REPUBLIKA.CO.ID, JAKARTA -- Pemerintah dan regulator terus mendorong Pemerintah Daerah (Pemda) menerbitkan obligasi daerah. Otoritas Jasa Keuangan (OJK) pun mengaku masih melakukan sosialisasi ke beberapa daerah.
Ekonom Institute for Development of Economics and Finance (Indef) Bhima Yudhistira menilai, memang masih ada beberapa kendala bagi daerah untuk menerbitkan obligasi tersebut. "Jadi tergantung tata kelola setiap daerah dan kesiapan menggunakan dana obligasi itu," ujarnya kepada Republika, Ahad (25/11).
Beberapa daerah, kata dia, ingin ajukan obligasi berjamin aset atau proyek daerah. Hanya saja tingkat korupsi masih tinggi, kemudian alokasi Anggaran Pendapatan dan Belanja Daerah (APBD) yang ada sekarang belum tepat sasaran.
"Beberapa daerah habiskan 40 sampai 60 persen APBD untuk belanja rutin seperti belanja pegawai yang cenderung konsumtif. Maka daerah seperti itu belum pas terbitkan obligasi," tegasnya.
Problem lain, tambah Bhima, yakni pendataan aset Pemda sebagai jaminan masih belum optimal. Seharusnya, perencanaan pembangunan infrastruktur disiapkan lebih matang sehingga investor tertarik.
"Tantangan lain saat ini kita memasuki era bunga mahal, di mana bunga obligasi pemerintah tenor 10 tahun dikisaran 8 persen. Maka kemampuan Pemda menyicil juga penting. Jangan sampai gagal bayar utang," ujarnya.
Lebih lanjut, ia menjelaskan, pada prinsipnya semua aset bisa dijadikan jaminan dalam penerbitan obligasi. Asalkan nilainya mencukupi sesuai kebutuhan penerbitan obligasi.

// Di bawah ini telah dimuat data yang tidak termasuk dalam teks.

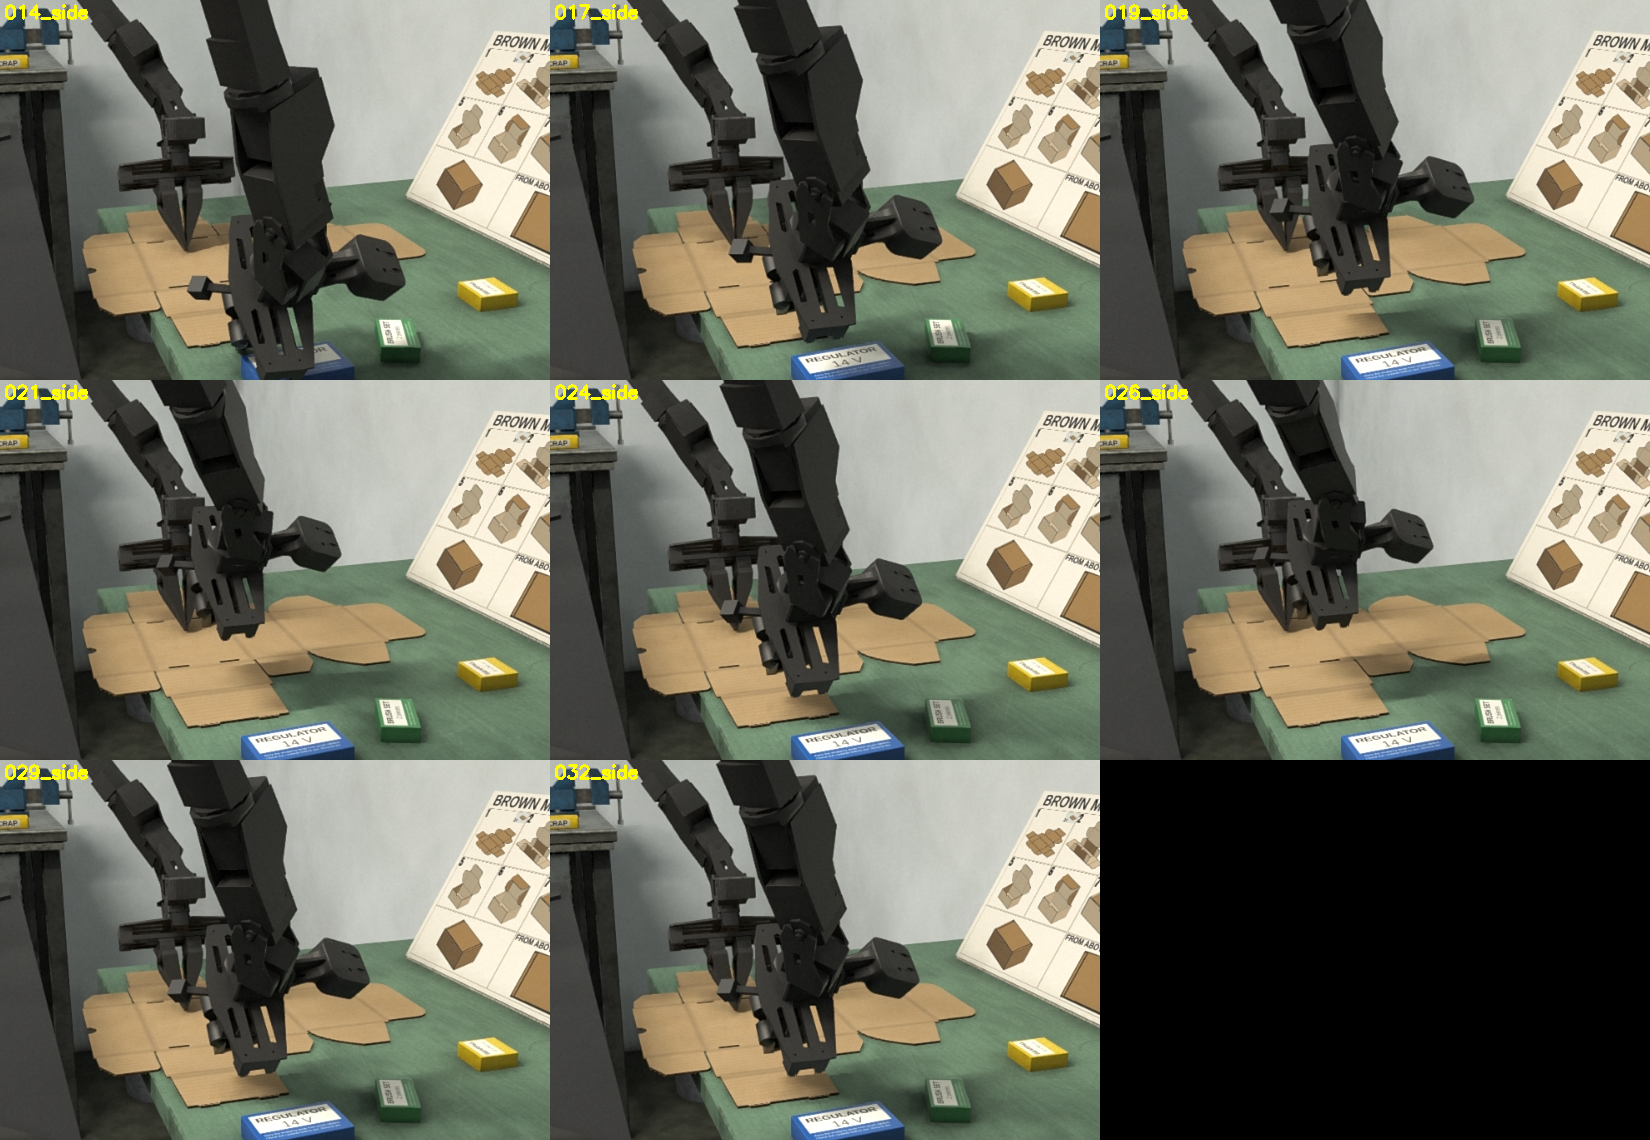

"Aset baru pun bisa. Asalkan menghasilkan cash streaming yang bagus untuk bayar cicilan dan bunga bisa," jelas Bhima.
Baru-baru ini, OJK juga mendorong pemerintah daerah di Sumatra Barat untuk bernisiatif menerbitkan obligasi atau surat utang. Penerbitkan obligasi ini, kata OJK, memberi alternatif sumber pembiayaan bagi daerah untuk membangun infrastrukturnya sendiri, tanpa bergantung pada Anggaran Pendapatan dan Belanja Negara (APBN) dari pusat.